6. With regard to that case, it is sufficient to say that so far as the validity of a notice under Section 34 is concerned, it has no application. The notice in the present case was served under the old Section 34 which had been passed when the Government of India Act of 1910 was in force and it could not be said that that section was ultra vires of the Bengal Legislature. But at the same time, Section 20, of the Act, as it then stood, did not confer any exclusive jurisdiction on the Debt Settlement Board to decide whether a liability was a debt or not. The position, therefore, was that while a notice under Section 34 with respect to a decree of a Presidency Small Causes Court could not be questioned on the ground of lack of initial jurisdiction, on the other hand, the civil Court receiving such a notice would be at liberty to decide whether the decree did or did not constitute a debt as contemplated by the Act.

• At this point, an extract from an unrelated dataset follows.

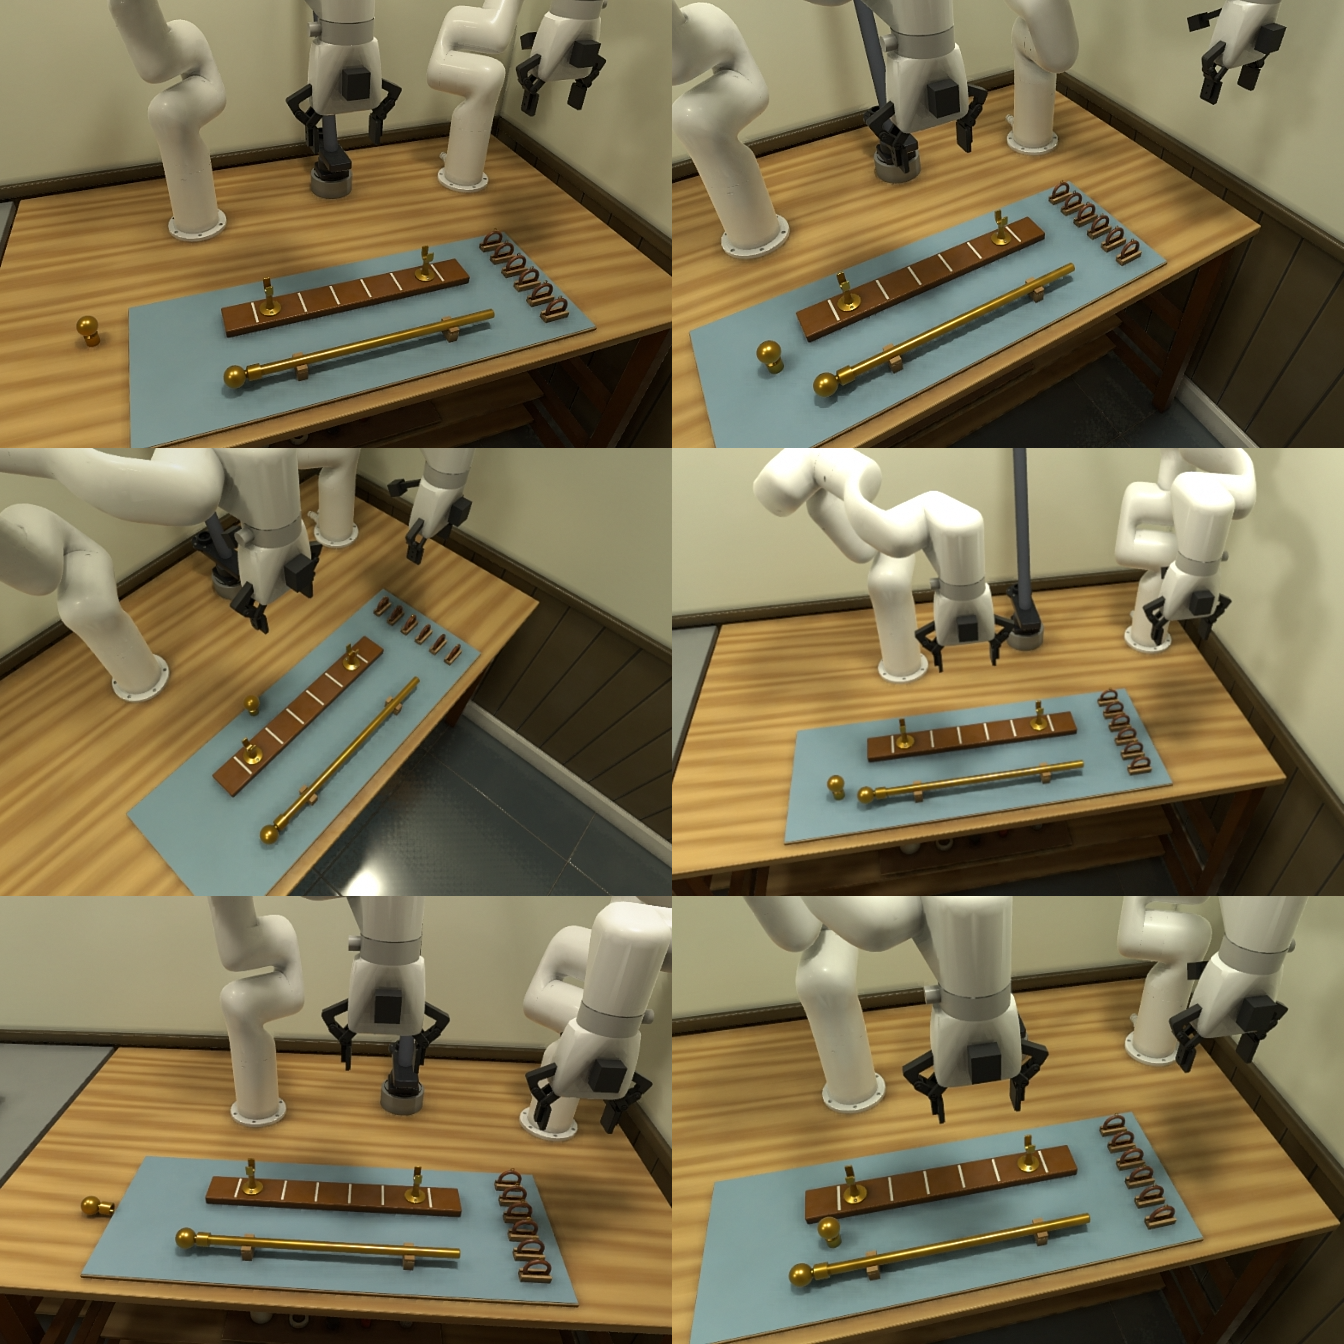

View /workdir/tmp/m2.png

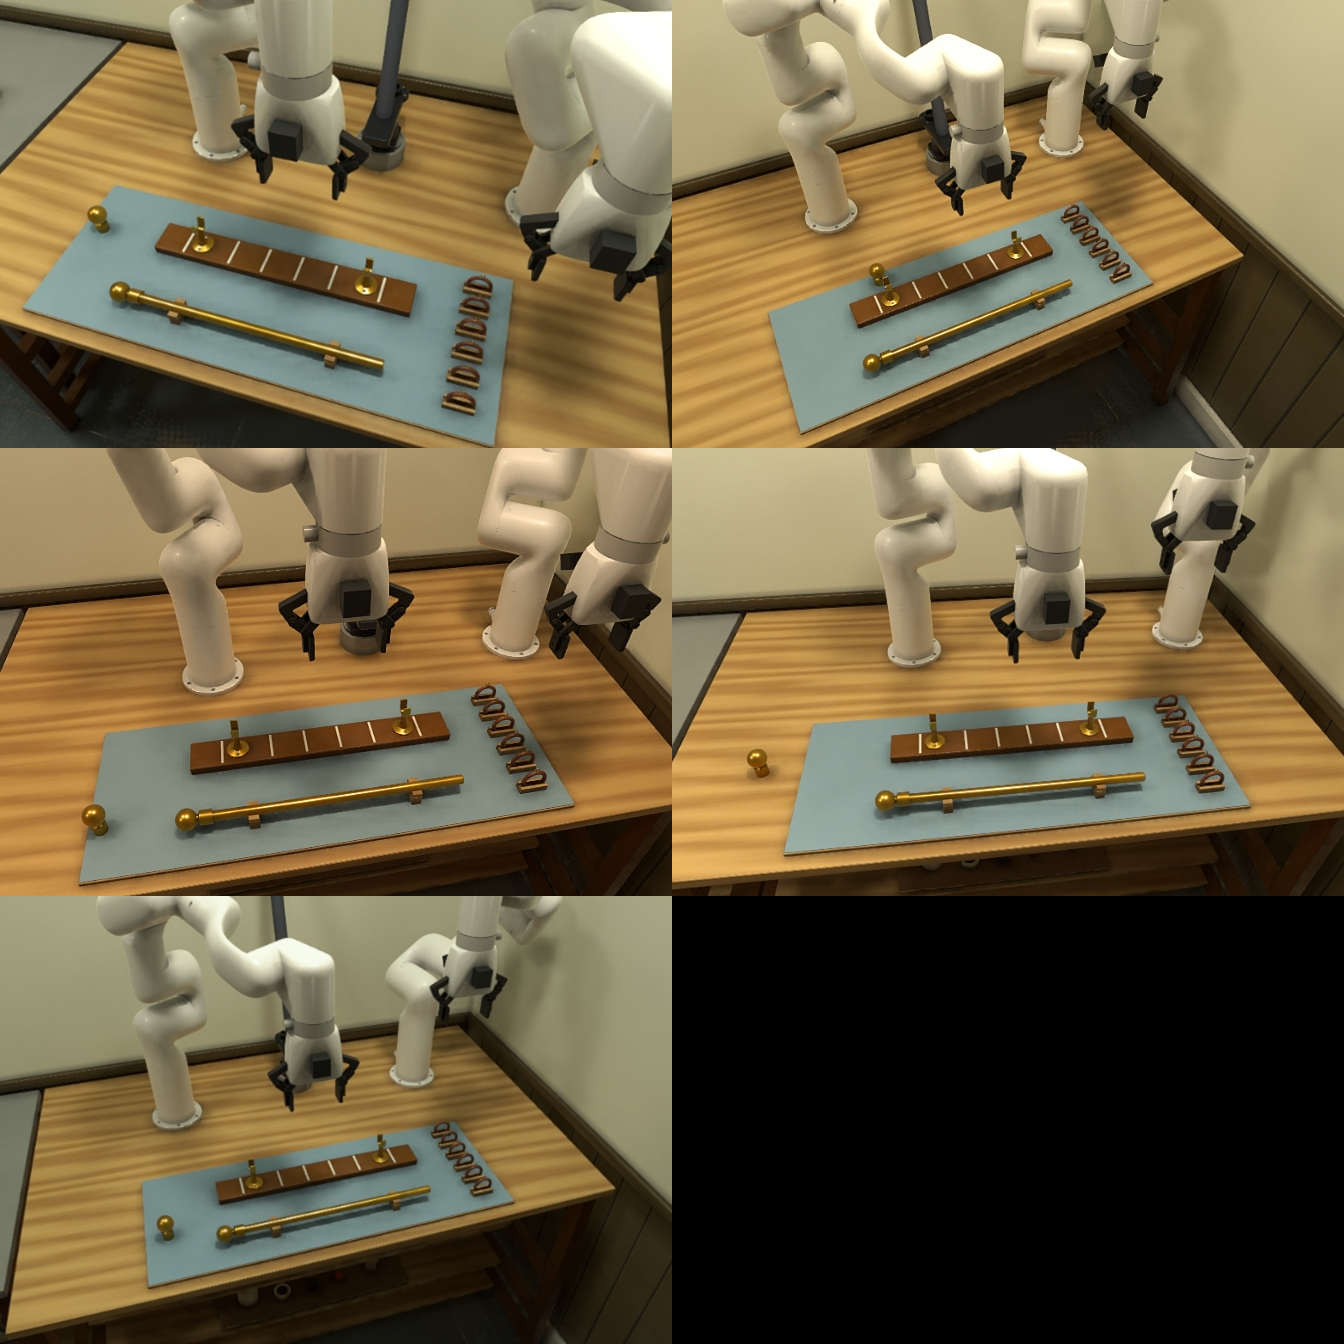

7. With regard to the question as to whether prior to the amendment of 1940, a decree of a Presidency Small Causes Court constituted a debt as contemplated by the Bengal Agricultural Debtors Act, we are inclined to think, as indeed was held in the Special Bench case above referred to, that it was not such a debt. But the question in the present case is, in our view, immaterial. From the facts I have stated above, it will appear that after the executing Court had decided to stay the proceedings, the decree holder, went to the Debt Settlement Board, submitted to its jurisdiction, obtained the benefit of an award and acquired for the award the force of a decree by putting the necessary Court-fees thereon. All this could have been done only on the basis that he accepted the liability owing to him to be a debt as contemplated by the Special Act. For him now to return to the Civil Court and to try to avoid the award by taking up a wholly different position is, in our opinion, clearly not permissible. The order of the Debt Settlement Board records quite clearly that he was a consenting party to the award. The position taken up by the appellant before the Debt Settlement Board was that the Board was properly seized of jurisdiction in respect of the debt owing to him. By that position, in our opinion, the decree-holder must abide. It is, in our opinion, not open to him to question the order passed by the executing Court on the same view of the debt which he himself took before the Debt Settlement Board and of which he obtained the full benefit. Apart, therefore, from the question as to whether the liability concerned was or was not a debt within the meaning of the Act, we are of opinion that the decree-holder, having proceeded throughout on the footing that it was a debt and having obtained or suffered orders of both the Board and the Court on the said footing, is now precluded from putting forward any different view as to the nature of the liability.
8. For the reasons given above, this appeal fails, and is dismissed with costs. No orders are necessary on the alternative application under Section 115, Civil P.C.